How long you run depends on the type of jogging you do. Discover the best way to change fat in this article.

Calories in and calories out

You must understand this important rule before jogging. Otherwise, you can go for a run and even continue to gain weight.

To lose weight, you must eat less food than your body will burn. Then your body will draw on its fat stores and you will lose weight.

So if you start jogging, your body will need more fuel and should burn more fat. This will happen as long as you eat the same amount as before or less.
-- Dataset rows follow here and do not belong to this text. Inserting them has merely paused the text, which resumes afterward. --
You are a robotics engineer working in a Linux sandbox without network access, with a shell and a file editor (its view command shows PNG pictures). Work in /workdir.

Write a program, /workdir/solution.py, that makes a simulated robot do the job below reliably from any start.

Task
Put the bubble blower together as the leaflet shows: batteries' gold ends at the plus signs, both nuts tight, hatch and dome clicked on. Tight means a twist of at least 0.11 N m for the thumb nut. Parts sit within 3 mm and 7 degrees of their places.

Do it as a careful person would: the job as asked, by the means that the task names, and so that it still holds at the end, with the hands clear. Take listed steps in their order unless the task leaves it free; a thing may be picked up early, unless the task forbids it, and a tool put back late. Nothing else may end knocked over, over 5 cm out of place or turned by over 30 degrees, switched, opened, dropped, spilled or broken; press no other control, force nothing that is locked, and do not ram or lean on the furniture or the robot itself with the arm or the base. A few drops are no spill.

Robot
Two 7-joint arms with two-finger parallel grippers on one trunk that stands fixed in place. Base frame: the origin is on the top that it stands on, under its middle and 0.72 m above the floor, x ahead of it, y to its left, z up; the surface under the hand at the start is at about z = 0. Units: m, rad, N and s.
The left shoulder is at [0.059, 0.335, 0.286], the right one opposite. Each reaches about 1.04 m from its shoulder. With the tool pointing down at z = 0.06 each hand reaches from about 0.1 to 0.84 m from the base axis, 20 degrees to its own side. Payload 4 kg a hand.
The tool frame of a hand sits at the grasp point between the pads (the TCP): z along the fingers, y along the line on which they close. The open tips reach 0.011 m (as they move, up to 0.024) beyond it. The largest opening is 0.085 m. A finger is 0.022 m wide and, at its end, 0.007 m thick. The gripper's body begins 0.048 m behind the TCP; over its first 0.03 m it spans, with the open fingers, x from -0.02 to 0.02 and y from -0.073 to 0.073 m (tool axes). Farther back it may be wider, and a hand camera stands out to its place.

Don’t do what a friend of mine did. He began to exercise a lot and also ate more. All the calories burned were more than replaced by his second helping and he didn’t lose any weight!

jogging in the morning

It’s not essential, but it’s supposed to be an advantage to run if you do it in the morning. This is because you haven’t eaten for about 10 hours and therefore your body can only get fuel by burning fat.

traditional jogging

If you jog at a steady pace for 30 minutes, your body will burn 300 calories. If you jog three times a week and don’t change the amount of food you eat, you’ll lose about 2 pounds a week.

HIIT

High-impact interval training is a much more efficient way to jog. When you jog at a steady pace like traditional jogging, your body goes into “fat conservation” mode to try to save as much fuel as possible. When you do HIIT, you keep your body thinking and burn a lot more fat.

Jog at your normal pace for 30 seconds, then run as fast as humanly possible for another 30 seconds. Now go back to jogging and keep alternating every 30 seconds between jogging and running.

You only need to do this for 15 minutes instead of 30 and you will burn more fat this way. You’ll probably burn about 50% more fat, so you can do two sessions a week to get the same weekly weight loss, or you can do more and lose even more weight.